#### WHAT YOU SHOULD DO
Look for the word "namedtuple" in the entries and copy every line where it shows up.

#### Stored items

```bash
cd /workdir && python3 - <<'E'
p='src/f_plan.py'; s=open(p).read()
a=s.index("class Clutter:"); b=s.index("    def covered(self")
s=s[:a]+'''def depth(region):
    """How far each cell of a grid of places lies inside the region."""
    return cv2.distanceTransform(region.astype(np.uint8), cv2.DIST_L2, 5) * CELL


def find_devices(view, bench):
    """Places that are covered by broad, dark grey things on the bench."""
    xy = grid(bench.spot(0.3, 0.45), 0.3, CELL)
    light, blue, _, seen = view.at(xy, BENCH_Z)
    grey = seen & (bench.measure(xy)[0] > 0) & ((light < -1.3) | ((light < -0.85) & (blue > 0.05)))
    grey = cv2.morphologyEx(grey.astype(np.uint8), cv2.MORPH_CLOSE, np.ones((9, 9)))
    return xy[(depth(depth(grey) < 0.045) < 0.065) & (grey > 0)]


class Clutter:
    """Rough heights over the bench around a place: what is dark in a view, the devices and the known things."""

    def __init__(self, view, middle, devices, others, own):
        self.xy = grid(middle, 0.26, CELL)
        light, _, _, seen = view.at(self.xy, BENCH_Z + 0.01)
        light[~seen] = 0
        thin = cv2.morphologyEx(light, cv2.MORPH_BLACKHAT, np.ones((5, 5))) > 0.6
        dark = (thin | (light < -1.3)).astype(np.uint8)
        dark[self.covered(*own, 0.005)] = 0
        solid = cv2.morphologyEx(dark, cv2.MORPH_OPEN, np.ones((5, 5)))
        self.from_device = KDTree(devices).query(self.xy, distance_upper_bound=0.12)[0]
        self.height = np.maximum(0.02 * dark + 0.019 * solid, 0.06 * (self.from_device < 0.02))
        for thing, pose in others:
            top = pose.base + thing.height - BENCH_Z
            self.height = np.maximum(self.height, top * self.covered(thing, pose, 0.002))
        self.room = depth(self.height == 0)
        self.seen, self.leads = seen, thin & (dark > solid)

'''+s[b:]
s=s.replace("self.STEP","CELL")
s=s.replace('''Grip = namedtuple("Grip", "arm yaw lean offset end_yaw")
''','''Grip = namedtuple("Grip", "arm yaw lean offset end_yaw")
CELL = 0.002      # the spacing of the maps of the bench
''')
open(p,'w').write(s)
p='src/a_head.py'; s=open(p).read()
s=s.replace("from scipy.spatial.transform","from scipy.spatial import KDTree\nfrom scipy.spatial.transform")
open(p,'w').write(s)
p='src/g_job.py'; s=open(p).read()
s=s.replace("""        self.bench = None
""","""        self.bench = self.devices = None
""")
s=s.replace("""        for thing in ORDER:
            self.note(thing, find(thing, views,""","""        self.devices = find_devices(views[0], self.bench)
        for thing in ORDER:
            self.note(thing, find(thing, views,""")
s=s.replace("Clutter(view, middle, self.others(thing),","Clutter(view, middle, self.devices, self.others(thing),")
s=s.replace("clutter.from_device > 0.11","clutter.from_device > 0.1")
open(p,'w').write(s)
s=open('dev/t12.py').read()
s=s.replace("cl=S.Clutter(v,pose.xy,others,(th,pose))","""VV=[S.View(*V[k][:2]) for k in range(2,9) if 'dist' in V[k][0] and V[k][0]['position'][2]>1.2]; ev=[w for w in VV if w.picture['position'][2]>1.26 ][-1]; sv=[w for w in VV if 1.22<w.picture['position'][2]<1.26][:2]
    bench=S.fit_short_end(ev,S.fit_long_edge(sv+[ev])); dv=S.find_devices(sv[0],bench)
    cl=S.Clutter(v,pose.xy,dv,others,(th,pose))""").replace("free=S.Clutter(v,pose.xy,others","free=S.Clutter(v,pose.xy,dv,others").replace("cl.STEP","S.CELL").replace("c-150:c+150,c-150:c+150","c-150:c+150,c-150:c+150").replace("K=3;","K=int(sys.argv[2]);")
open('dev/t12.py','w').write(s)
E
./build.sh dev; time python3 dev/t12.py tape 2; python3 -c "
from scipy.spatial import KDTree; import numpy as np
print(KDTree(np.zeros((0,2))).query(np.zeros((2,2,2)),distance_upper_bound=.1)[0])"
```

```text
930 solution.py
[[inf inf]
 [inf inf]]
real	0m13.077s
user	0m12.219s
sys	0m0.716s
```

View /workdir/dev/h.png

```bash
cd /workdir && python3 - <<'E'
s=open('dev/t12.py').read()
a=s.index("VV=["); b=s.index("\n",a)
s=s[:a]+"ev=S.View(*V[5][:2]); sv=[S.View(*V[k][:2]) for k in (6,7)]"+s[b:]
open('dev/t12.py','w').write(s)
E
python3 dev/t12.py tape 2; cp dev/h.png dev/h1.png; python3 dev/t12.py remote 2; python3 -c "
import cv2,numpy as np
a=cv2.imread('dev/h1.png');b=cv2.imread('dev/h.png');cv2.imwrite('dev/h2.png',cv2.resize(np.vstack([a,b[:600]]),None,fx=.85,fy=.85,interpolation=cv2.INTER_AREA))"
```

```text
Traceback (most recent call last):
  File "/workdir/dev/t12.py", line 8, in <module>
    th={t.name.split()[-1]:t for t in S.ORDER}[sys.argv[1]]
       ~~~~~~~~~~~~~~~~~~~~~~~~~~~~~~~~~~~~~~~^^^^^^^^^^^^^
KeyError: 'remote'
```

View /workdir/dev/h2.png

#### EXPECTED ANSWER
s=s.replace('''Grip = namedtuple("Grip", "arm yaw lean offset end_yaw")
''','''Grip = namedtuple("Grip", "arm yaw lean offset end_yaw")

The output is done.